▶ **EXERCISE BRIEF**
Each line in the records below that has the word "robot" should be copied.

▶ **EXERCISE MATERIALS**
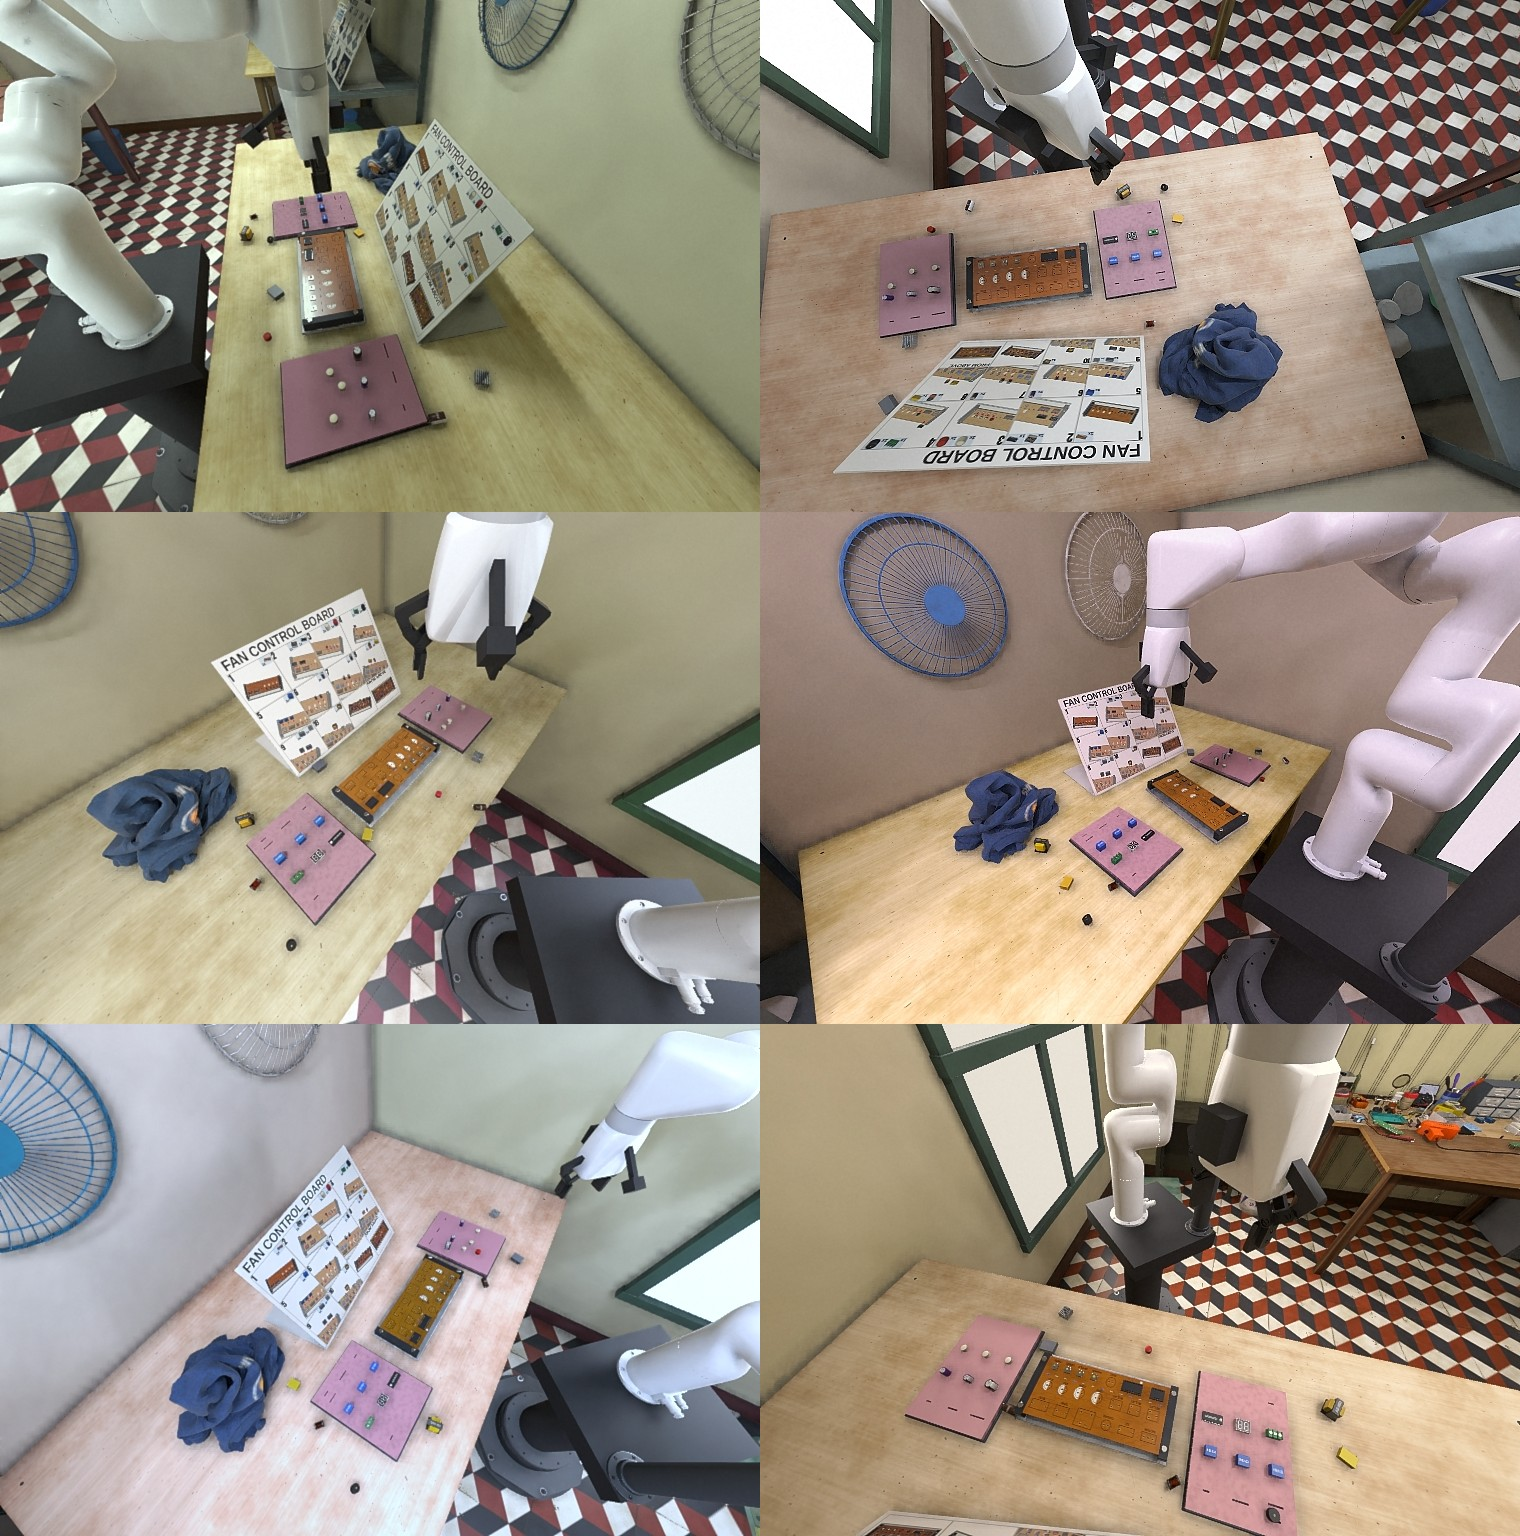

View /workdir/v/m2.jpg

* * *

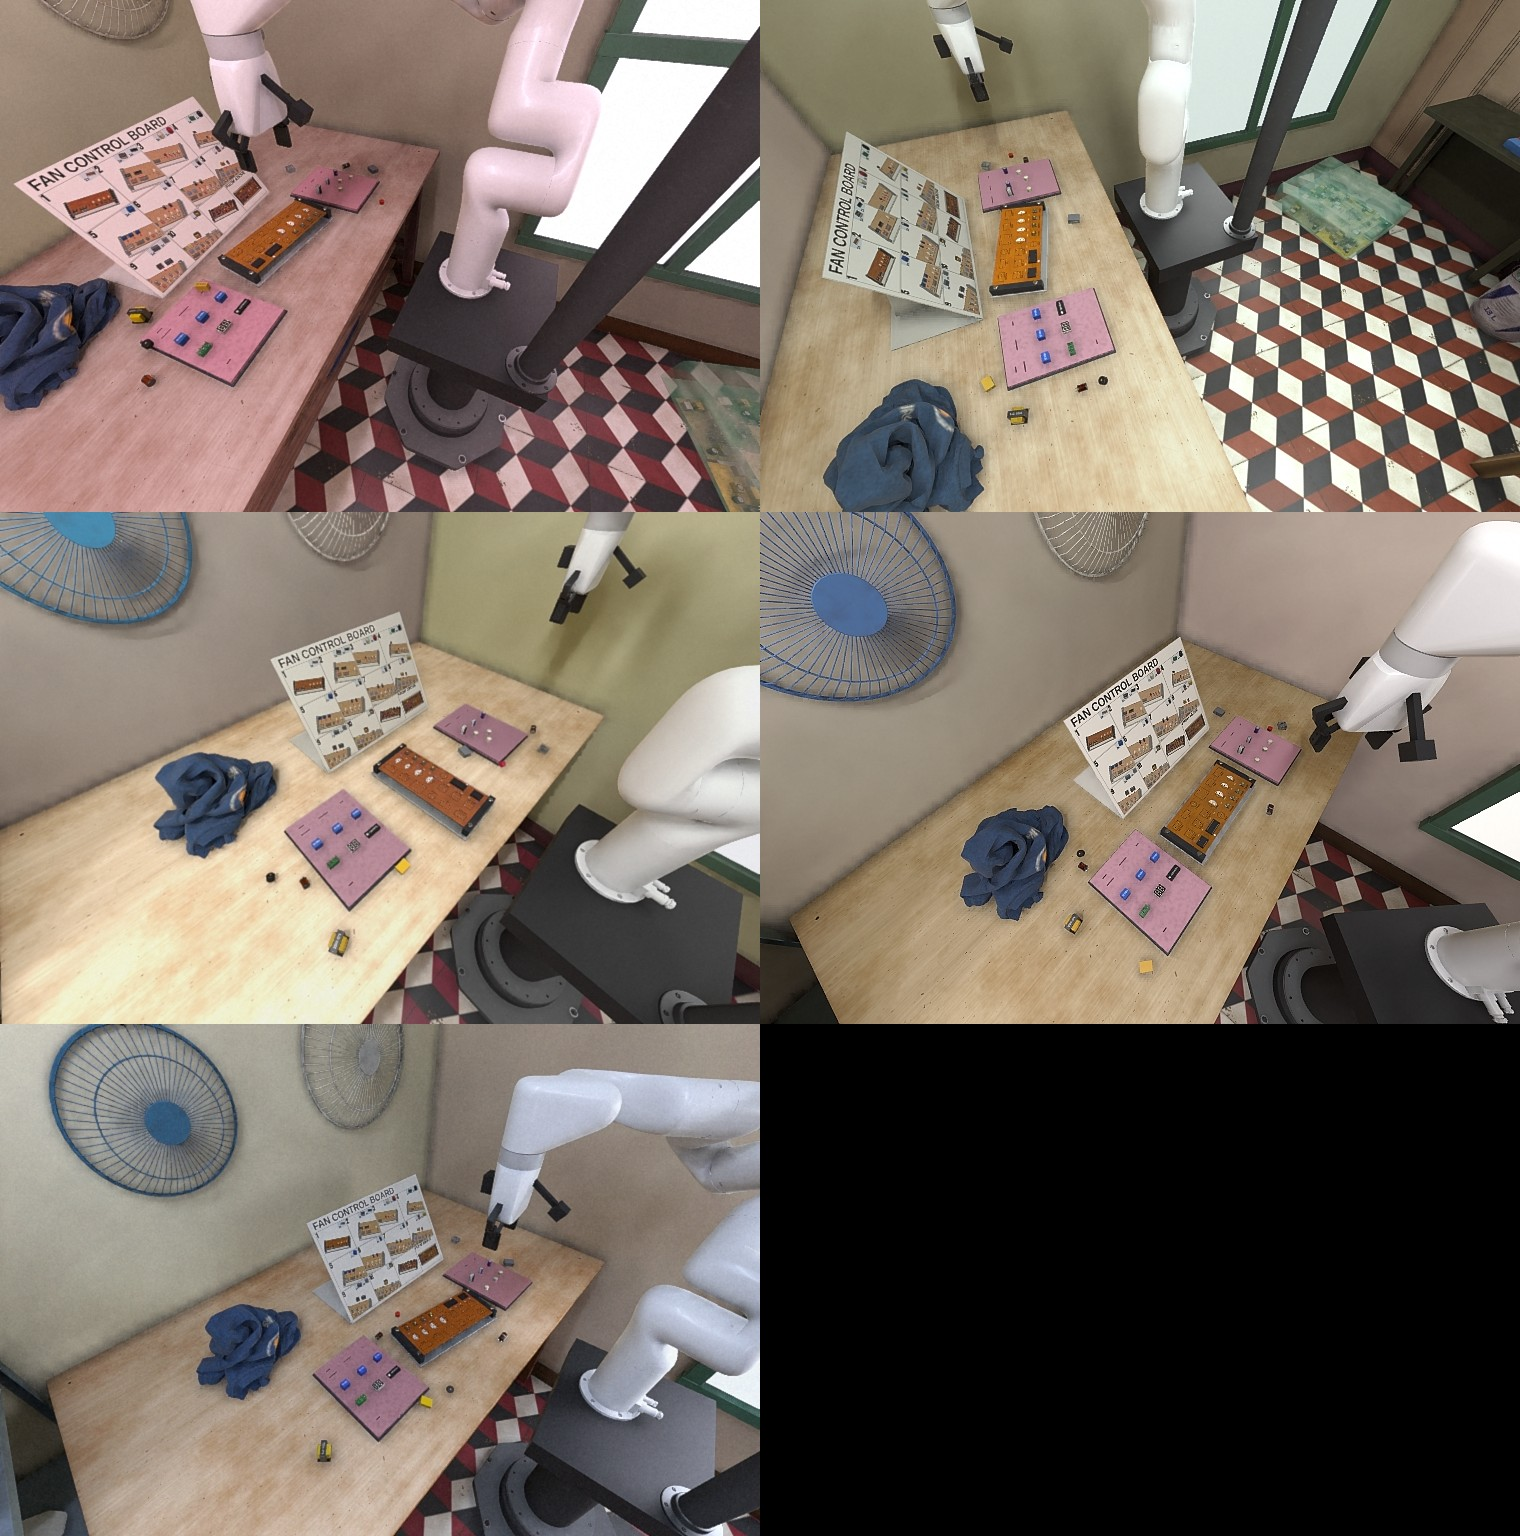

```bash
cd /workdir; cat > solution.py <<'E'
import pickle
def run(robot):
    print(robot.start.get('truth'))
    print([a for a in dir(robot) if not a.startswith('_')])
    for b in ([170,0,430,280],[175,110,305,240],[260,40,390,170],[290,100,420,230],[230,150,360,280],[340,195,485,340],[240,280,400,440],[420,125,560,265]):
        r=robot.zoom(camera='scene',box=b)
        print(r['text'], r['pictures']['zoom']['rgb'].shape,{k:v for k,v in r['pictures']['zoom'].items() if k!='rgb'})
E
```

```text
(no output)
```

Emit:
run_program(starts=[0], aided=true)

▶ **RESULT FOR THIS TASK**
def run(robot):
    print(robot.start.get('truth'))
    print([a for a in dir(robot) if not a.startswith('_')])
        r=robot.zoom(camera='scene',box=b)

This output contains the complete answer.